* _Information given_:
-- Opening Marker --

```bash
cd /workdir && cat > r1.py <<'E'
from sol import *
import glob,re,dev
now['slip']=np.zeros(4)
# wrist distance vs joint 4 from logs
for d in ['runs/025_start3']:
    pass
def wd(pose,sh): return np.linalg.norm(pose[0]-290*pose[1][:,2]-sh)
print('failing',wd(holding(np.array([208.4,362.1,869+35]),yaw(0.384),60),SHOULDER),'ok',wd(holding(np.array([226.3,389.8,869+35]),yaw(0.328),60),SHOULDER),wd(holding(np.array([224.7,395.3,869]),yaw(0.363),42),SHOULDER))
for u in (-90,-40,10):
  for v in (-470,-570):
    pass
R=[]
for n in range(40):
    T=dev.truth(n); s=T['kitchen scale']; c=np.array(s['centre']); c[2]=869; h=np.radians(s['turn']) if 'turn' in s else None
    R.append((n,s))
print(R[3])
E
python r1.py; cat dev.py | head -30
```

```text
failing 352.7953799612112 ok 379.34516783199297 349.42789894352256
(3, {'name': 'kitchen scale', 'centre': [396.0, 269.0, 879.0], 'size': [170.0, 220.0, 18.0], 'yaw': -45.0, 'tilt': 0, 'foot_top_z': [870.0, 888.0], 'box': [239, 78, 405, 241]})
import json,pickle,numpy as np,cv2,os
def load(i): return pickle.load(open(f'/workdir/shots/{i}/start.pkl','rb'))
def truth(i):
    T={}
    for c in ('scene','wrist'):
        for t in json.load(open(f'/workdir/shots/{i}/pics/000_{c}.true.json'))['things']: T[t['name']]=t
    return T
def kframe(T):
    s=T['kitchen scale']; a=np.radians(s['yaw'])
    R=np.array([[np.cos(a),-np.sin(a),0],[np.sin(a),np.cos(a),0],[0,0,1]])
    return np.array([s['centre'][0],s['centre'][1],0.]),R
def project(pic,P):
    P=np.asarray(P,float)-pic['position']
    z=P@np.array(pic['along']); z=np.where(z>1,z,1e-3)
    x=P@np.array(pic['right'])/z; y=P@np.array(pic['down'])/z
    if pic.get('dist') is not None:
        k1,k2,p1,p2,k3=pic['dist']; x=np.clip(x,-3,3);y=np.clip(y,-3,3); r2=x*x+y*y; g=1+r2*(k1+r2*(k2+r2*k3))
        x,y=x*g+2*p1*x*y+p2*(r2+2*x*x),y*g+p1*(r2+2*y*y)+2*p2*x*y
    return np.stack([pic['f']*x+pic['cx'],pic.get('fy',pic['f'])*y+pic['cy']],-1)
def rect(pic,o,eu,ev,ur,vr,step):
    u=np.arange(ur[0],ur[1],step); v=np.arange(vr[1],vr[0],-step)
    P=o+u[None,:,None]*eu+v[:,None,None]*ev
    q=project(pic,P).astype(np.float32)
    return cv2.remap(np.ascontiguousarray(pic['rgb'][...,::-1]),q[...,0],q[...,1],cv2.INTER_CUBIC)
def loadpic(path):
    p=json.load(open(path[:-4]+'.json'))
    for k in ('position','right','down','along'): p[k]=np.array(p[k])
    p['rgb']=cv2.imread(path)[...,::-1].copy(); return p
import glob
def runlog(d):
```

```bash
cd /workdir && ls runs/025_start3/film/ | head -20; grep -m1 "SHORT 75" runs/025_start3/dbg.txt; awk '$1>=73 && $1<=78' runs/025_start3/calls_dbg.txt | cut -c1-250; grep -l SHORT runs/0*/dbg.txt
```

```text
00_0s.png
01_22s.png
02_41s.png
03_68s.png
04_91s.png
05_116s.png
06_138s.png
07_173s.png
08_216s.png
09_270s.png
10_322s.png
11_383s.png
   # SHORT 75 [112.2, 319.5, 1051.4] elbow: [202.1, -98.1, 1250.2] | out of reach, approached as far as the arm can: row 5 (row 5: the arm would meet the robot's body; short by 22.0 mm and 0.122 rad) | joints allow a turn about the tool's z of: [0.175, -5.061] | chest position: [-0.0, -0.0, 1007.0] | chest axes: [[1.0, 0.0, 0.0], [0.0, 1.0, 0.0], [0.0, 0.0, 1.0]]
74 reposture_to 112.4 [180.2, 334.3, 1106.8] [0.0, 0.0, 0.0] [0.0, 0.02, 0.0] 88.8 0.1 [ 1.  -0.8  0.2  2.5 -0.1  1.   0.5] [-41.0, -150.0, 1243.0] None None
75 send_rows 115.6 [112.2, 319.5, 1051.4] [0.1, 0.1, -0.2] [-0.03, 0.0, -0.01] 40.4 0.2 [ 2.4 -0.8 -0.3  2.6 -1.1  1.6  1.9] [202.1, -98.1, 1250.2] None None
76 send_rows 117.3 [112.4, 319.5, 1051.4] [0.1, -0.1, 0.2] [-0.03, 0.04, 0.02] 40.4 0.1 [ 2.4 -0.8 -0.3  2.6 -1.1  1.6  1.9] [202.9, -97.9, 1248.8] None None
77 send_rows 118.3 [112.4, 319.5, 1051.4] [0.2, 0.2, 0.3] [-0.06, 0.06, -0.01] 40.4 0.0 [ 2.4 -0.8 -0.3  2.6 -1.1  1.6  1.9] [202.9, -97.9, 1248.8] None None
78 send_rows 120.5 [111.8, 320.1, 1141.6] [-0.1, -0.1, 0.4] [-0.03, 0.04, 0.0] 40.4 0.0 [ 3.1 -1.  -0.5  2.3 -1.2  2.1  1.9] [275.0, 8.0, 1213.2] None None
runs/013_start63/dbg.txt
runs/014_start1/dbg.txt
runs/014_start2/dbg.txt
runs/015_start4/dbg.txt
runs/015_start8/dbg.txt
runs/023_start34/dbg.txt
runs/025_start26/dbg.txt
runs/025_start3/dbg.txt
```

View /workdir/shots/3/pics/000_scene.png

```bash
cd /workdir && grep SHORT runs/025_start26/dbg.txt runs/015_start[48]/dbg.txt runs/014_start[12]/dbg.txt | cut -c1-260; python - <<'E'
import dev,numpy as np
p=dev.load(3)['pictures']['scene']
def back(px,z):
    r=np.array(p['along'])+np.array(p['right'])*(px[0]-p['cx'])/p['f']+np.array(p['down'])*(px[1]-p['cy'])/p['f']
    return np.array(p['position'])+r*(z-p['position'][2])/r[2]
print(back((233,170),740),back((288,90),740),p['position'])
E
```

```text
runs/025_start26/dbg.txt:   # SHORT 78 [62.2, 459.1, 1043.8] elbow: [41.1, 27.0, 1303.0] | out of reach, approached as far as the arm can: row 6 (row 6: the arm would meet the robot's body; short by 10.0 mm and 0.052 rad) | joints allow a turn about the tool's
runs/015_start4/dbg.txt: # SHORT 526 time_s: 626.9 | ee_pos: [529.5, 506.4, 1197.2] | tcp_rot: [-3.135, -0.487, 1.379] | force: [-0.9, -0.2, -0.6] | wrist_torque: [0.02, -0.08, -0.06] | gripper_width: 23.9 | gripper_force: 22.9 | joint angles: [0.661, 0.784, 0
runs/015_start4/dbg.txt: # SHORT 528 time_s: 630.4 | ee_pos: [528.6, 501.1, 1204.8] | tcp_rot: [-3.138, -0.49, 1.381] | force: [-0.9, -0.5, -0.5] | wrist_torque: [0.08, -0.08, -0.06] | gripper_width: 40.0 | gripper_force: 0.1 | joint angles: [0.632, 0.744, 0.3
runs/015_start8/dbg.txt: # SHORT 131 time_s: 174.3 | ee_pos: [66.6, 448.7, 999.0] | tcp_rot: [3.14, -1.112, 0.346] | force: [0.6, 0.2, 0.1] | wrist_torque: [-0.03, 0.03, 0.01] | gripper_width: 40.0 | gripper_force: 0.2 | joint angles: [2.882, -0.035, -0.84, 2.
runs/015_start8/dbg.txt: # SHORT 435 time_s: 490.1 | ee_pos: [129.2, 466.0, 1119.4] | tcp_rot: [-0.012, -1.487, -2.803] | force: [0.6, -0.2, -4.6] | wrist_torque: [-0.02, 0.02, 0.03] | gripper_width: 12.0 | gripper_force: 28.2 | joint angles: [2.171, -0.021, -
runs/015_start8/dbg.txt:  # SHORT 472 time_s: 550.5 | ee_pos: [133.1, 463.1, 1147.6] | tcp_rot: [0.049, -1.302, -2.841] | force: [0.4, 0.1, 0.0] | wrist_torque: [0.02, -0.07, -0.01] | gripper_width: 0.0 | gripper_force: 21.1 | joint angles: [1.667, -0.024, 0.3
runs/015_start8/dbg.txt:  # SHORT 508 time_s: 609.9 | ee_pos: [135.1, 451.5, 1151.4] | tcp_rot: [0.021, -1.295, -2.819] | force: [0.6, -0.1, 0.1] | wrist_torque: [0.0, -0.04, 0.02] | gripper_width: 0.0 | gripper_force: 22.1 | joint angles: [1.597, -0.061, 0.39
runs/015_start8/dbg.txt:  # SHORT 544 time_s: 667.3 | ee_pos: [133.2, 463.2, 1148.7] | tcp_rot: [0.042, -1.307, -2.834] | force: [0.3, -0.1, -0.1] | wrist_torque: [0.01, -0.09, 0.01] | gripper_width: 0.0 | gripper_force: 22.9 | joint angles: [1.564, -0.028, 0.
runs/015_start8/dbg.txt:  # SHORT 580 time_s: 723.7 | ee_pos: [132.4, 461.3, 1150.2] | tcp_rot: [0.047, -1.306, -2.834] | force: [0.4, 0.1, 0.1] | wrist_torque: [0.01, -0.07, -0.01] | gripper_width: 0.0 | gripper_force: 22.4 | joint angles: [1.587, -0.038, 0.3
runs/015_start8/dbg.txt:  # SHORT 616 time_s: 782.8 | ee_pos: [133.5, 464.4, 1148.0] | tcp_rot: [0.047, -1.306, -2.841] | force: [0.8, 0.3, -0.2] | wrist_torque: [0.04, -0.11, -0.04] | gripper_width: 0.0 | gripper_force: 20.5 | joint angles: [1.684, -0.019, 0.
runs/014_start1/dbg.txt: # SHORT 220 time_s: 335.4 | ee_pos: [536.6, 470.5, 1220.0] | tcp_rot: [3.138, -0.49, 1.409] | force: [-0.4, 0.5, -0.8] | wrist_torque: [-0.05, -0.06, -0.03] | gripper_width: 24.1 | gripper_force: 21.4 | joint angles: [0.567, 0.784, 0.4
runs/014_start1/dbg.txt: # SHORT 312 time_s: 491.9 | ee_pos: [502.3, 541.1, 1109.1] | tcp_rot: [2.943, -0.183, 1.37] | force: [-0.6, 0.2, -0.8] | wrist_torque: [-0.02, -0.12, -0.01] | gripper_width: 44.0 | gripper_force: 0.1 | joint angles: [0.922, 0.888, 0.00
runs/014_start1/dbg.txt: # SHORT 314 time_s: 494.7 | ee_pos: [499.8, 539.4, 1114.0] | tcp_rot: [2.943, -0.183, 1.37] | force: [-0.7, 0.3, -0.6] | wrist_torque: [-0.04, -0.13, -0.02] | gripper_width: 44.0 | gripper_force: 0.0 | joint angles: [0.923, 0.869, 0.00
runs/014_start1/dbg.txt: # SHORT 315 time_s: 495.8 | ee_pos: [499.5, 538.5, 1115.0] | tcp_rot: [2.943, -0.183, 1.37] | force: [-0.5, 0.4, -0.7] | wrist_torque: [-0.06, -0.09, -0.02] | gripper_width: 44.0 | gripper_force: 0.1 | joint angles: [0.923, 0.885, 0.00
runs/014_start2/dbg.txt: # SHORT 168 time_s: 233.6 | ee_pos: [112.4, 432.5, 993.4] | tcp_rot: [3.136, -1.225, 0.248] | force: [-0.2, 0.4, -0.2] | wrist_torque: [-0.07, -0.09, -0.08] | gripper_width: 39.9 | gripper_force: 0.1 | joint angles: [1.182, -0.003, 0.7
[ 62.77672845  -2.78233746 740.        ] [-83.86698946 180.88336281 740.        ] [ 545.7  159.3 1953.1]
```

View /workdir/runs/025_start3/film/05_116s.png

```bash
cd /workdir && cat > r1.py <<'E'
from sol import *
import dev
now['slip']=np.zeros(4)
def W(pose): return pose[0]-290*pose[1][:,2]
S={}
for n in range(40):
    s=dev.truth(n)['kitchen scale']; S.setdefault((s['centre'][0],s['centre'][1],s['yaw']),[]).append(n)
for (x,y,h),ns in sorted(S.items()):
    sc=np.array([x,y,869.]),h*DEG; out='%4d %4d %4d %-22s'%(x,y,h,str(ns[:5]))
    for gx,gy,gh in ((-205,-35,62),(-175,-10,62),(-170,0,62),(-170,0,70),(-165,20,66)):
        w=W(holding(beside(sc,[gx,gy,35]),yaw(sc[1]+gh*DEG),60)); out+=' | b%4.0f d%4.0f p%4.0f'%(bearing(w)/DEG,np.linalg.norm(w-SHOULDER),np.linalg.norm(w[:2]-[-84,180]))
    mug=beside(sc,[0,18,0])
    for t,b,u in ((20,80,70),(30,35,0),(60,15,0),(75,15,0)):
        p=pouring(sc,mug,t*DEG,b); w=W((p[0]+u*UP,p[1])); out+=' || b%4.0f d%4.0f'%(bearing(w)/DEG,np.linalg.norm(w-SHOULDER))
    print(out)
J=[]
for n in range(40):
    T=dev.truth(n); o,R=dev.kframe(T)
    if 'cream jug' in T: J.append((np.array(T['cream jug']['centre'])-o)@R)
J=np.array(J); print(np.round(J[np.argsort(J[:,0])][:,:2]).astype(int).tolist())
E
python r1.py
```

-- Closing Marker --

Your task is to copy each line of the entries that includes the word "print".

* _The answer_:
print('failing',wd(holding(np.array([208.4,362.1,869+35]),yaw(0.384),60),SHOULDER),'ok',wd(holding(np.array([226.3,389.8,869+35]),yaw(0.328),60),SHOULDER),wd(holding(np.array([224.7,395.3,869]),yaw(0.363),42),SHOULDER))
print(R[3])
print(back((233,170),740),back((288,90),740),p['position'])
    print(out)
J=np.array(J); print(np.round(J[np.argsort(J[:,0])][:,:2]).astype(int).tolist())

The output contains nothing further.